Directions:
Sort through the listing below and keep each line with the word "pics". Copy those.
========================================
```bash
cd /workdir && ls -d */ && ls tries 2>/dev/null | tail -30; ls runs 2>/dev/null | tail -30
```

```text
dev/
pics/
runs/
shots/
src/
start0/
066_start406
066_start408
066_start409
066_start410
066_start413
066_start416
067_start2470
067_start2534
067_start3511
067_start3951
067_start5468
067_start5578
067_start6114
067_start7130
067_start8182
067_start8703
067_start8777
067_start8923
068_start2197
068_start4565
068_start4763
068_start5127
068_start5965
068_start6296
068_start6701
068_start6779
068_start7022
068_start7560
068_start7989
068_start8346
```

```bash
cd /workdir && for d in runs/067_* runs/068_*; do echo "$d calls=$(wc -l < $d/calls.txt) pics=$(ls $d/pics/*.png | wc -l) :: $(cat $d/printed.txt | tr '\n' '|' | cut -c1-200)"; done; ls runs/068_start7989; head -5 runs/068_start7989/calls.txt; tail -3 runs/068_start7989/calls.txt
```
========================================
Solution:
pics/
cd /workdir && for d in runs/067_* runs/068_*; do echo "$d calls=$(wc -l < $d/calls.txt) pics=$(ls $d/pics/*.png | wc -l) :: $(cat $d/printed.txt | tr '\n' '|' | cut -c1-200)"; done; ls runs/068_start7989; head -5 runs/068_start7989/calls.txt; tail -3 runs/068_start7989/calls.txt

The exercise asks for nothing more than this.